By thinking of politicized categories as efficacious but contingent and mutable, Butler usefully claims, deconstructing feminism's terms widens the scope of rather than prohibits a "political necessity to speak as and for women" (15): "To deconstruct the subject of feminism is not, then, to censure its usage, but, on the contrary, to release the term into a future of multiple significations, to emancipate it from the maternal or racialist ontologies to which it has been restricted, and to give it play as a site where unanticipated meanings might come to bear" (16).

The virtue of this formulation is, as Butler phrases it in a later text, that "the sense of futurity opened up by the [political] signifier as a site of rearticulations ... is the discursive occasion for hope" (Bodies That Matter 219). By "politicizing dis identification" (219), women excluded by certain formulations of "woman" can resignify the term. And different female subjects, even as they deploy their respective articulations of "women," can keep the term under continual suspicion, not only for its potential exclusions but for its possible recuperation by patriarchal meanings.

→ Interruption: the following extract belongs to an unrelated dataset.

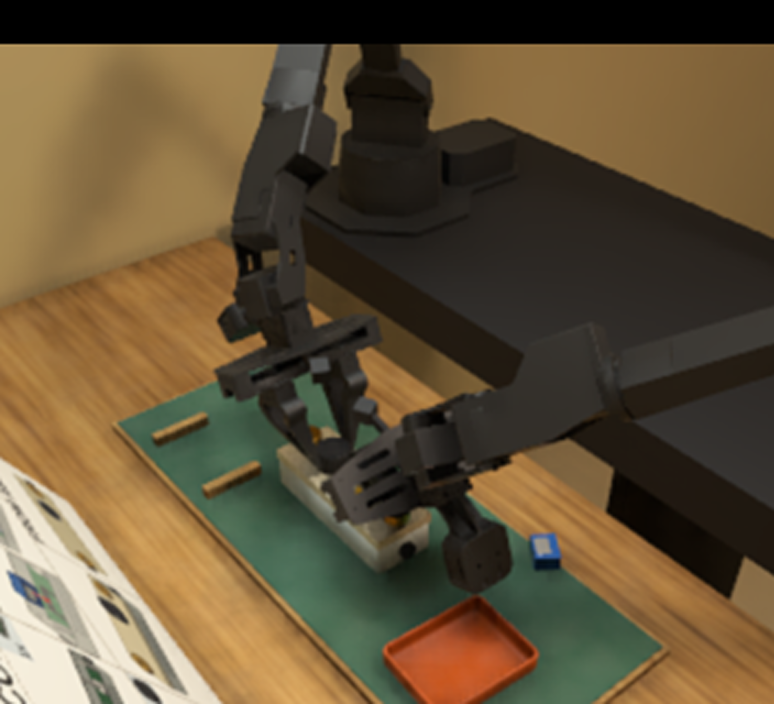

But although such a deconstruction of the feminist subject promises hope for, rather than aims to censure, the political usage of feminist terms, here it does not lead to an exploration of what such a usage might look like for particular women. Instead of discussing possible articulations of feminist subjectivity, Butler proceeds to keep the feminist "question of postmodernism" focused on a polemic about the need to deconstruct feminist categories. If this polemic can be seen as leaving to others the politicized articulations it also advocates, a crucial "unanticipated" description of feminist subjectivity is foreclosed altogether: the subject whose potential for rearticulation, enabled by her self-difference, is the condition for producing and maintaining patriarchal meanings. This description of the subject cannot emerge, I will argue, on account of the referents Butler attributes to "restricting" and "emancipatory" discursive strategies, respectively: restriction is a function of exclusionary identifications and "the release [of stable terms] into a future of multiple significations" ("Contingent Foundations" 16) is the condition for emancipation. This opposition between restrictive identity and a liberating production of different significations precludes questions of how patriarchal power can regulate, as well as succumb to, multiple referents for and continual renegotiations of what "woman" means. And prime among such elided questions is that of how such regulation works by articulating female identity with a subject's other positions (in race, class, nation, institutional affiliation, and so on).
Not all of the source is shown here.